Erving Goffman foi um sociólogo canadense, nascido em 1922 e falecido em 1982, efetuou pesquisas na linha da sociologia interpretativa e cultural na Universidade de Chicago, além de professor do Departamento de Sociologia da Universidade da Califórnia em Berkely nos Estados Unidos e membro visitante do Laboratório de Estudos Sócio-Ambientais do Instituto Nacional de Saúde em Bethesda, Maryland, também nos Estados Unidos.
Foi influenciado por muitos grandes nomes da esfera sociológica, mas Everett Hughes é considerado a figura mais influente de sua vida.Goffman observava que o desempenho dos papéis sociais dependia do modo como cada indivíduo concebia sua imagem e como pretendia mantê-la e apresentá-la ao mundo exterior. Seus trabalhos são conhecidos mundialmente, nas várias disciplinas que integram as ciências sociais, principalmente na sociologia e na antropologia.
Muitos outros cientistas concluem que os estudos de Goffman são difíceis de serem reduzidos a temas específicos e limitados; eles acreditam que seus estudos são sociologia comparativa, qualitativa, que visa produzir generalizações sobre o comportamento humano.
Em "Manicômios, prisões e conventos" Goffman trata das relações de internos das chamadas instituições totais e como este confinamento condiciona as interações e a vida social dos indivíduos ali inseridos.
"Pode-se definir uma instituição total como um lugar de residência e de trabalho onde um grande número de indivíduos, colocados numa mesma situação, cortados do mundo exterior por um período relativamente longo, levam em conjunto uma vida reclusa segundo modalidades explícita e minuciosamente regulamentadas(...)" (p.11)
O sociólogo caracteriza cinco categorias de instituições totais: instituições que acolhem pessoas inofensivas, mas incapazes de garantir as suas próprias necessidades (lares para idosos, órfãos e indigentes); os que recebem pessoas também não autônomas, mas potencialmente perigosas para a comunidade, sendo esta nocividade involuntária (sanatórios, hospitais psiquiátricos e leprosarias); instituições destinadas a proteger a comunidade de pessoas rotuladas como intencionalmente ameaçadoras (prisões, penitenciárias e campos de concentração); instituições vocacionadas para a realização de uma missão ou tarefa utilitária (casernas, navios e internatos); e locais de retiro do mundo, normalmente de teor religioso (abadias, mosteiros e conventos).
A análise do autor se baseia na consideração de que as instituições totais compreendem todo o tempo do recluso que, não raramente, passa toda a vida confinado naquele local, subjugando e exercendo controle ou monitoramento sob as rotinas mais íntimas desses indivíduos.

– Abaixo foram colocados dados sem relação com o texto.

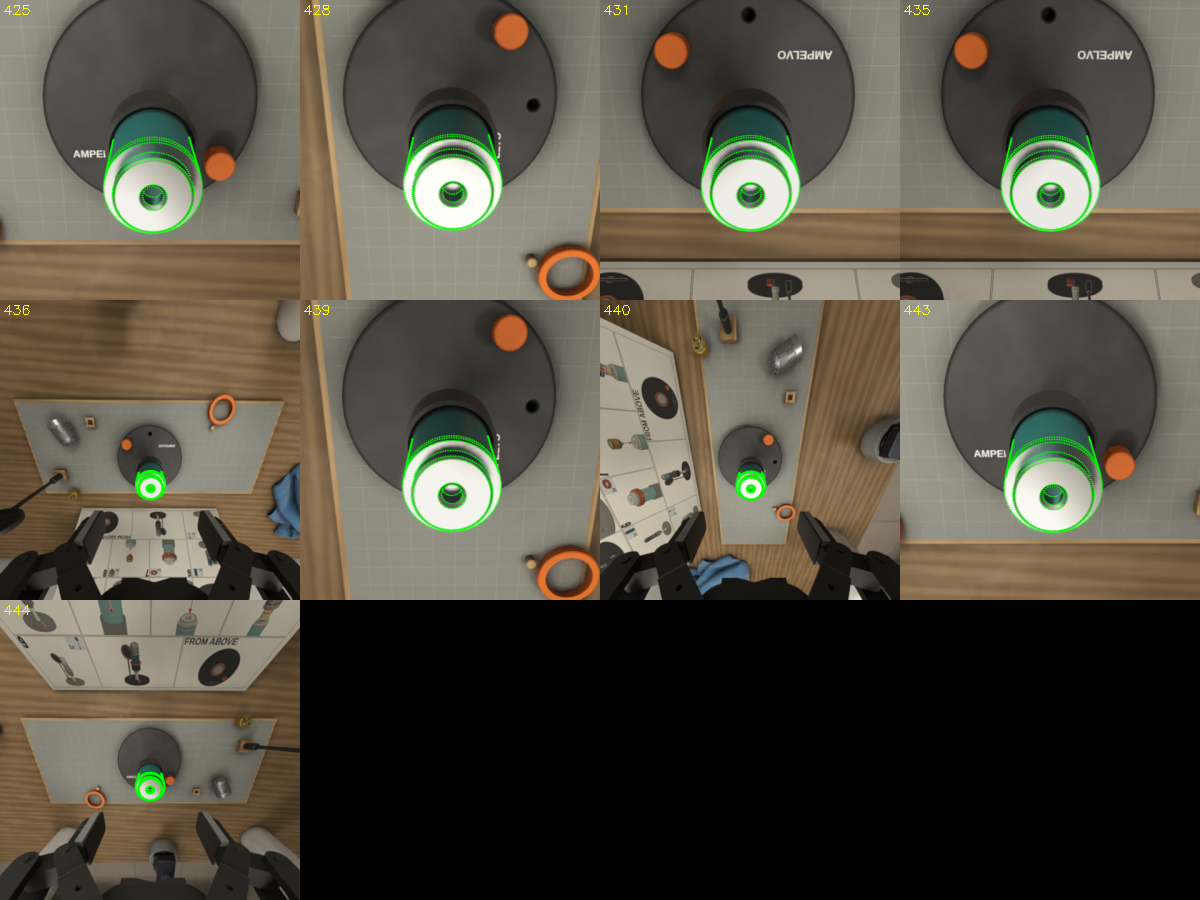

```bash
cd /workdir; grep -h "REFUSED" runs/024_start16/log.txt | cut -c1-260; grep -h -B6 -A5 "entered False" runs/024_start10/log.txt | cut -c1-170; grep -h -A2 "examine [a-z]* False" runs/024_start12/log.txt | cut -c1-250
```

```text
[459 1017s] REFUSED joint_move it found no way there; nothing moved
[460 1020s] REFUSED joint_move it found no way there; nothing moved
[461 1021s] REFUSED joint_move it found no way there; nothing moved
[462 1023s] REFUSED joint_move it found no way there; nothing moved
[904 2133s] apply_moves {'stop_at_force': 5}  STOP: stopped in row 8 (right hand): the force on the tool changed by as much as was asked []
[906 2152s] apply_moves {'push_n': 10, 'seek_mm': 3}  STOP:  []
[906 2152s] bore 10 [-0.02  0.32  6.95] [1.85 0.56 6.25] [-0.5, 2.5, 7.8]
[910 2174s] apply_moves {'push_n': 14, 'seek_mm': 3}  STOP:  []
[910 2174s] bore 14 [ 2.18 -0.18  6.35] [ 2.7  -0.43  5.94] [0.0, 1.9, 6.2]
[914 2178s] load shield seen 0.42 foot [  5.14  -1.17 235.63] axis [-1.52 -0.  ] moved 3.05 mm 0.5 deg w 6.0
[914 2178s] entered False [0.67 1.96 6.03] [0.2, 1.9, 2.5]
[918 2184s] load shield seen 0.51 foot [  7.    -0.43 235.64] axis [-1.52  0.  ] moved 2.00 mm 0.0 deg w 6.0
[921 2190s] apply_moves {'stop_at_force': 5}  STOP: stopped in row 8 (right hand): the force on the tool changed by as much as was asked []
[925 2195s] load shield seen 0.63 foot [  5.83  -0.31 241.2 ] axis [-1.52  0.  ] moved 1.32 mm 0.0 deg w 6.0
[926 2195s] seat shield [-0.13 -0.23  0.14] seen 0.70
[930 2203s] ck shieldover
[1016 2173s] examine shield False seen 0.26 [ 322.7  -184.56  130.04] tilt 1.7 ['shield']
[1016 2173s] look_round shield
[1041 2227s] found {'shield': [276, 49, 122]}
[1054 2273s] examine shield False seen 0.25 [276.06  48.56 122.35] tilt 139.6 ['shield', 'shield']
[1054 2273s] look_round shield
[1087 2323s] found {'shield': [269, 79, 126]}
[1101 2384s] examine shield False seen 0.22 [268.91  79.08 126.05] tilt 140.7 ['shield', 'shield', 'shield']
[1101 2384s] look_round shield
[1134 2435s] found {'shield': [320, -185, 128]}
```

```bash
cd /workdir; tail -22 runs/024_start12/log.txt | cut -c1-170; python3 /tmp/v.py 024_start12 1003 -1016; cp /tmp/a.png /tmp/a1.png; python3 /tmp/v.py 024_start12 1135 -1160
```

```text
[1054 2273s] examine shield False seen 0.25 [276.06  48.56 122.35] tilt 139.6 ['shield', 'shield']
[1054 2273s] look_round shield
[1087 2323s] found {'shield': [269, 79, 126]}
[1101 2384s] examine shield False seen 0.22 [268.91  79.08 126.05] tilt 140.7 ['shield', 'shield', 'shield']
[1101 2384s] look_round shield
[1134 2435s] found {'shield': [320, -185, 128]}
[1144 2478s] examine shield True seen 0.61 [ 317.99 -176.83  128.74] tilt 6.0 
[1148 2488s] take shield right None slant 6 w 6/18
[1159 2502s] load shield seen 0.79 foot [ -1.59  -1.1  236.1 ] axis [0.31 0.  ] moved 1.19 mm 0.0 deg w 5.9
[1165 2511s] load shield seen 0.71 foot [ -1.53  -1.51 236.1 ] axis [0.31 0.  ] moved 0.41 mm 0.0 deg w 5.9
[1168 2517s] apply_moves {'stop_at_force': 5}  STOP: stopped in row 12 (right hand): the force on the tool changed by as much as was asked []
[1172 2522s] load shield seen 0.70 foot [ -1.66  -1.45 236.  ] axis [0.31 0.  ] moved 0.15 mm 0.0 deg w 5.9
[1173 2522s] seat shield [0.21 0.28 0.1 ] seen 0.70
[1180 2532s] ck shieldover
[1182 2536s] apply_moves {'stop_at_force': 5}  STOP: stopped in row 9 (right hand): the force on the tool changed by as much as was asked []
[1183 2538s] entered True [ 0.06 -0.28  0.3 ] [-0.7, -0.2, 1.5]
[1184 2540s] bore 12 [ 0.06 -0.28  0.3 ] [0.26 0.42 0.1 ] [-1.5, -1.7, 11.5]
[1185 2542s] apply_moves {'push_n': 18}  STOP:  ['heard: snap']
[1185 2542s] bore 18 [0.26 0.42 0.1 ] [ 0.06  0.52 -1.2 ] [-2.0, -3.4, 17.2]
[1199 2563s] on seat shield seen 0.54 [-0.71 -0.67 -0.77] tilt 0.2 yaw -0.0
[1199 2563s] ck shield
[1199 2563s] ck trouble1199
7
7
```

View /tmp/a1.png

Por isso mesmo, tal cenário condiciona o interno a uma dependência tão grande das normas e condutas particulares a essas instituições que dificultam ou impossibilitam a inserção deste em ambientes diferentes.
Os problemas de pesquisa na obra permeiam as questões atinentes à vida social dos internos de instituições totais.
Como é construída a identidade dos internos em instituições totais? Como se dão as interações e relações sociais entre os internos? Como se dão as interações e relações sociais entre internos e equipe dirigente?
Como acontece a mortificação do indivíduo condicionado ao confinamento nas instituições totais e, consequentemente, seu renascimento?
Quais são as categorias e características das instituições totais?
Alguns conceitos tratados na obra:
Estabelecimentos sociais - instituições: (...) no sentido diário do termo, - são locais, tais como salas, conjuntos de salas, edifícios ou fábricas em que ocorre atividade de determinado tipo. (p.15)
Instituições totais: "Pode-se definir uma instituição total como um lugar de residência e de trabalho onde um grande número de indivíduos, colocados numa mesma situação, cortados do mundo exterior por um período relativamente longo, levam em conjunto uma vida reclusa segundo modalidades explícita e minuciosamente regulamentadas(...)" (p.11)
Fechamento: O fechamento ou o caráter total de uma instituição é simbolizado pela barreira em relação ao mundo externo e por proibições à saída que muitas vezes estão incluídas no esquema físico (...) (p.16)
Internos/Internados: pessoas que (...) vivem na instituição e tem o contato restrito com o mundo existente fora de suas paredes; (p.19)
Equipe dirigente: funcionários das instituições totais que (...) muitas vezes trabalha num sistema de oito horas por dia e está integrada no mundo externo. (p.19)
Carreira moral: sequência de mudanças que produzem efeitos na identidade e no esquema de imagens da pessoa para julgar os outros e a si própria.
Mortificação: consequência de abalo na ligação do internado com seu eu civil através de processos de despojamento das instituições.
Erving Goffman, como expoente do interacionismo simbólico durante boa parte da sua carreira, teve notada influência de outros autores representativos dessa corrente. O interacionismo simbólico surgiu pela primeira vez com a Escola de Chicago na década de 1920, com a criação do termo atribuída a Herbert Blumer, um sociólogo americano que contribuiu com grande parte dos fundamentos dessa disciplina baseado nos estudos de George Herbert Mead, professor da Universidade de Chicago. Suas principais áreas de estudo foram o relacionamento do indivíduo com sua comunidade, a ecologia humana e a importância da interpretação nas comunicações humanas.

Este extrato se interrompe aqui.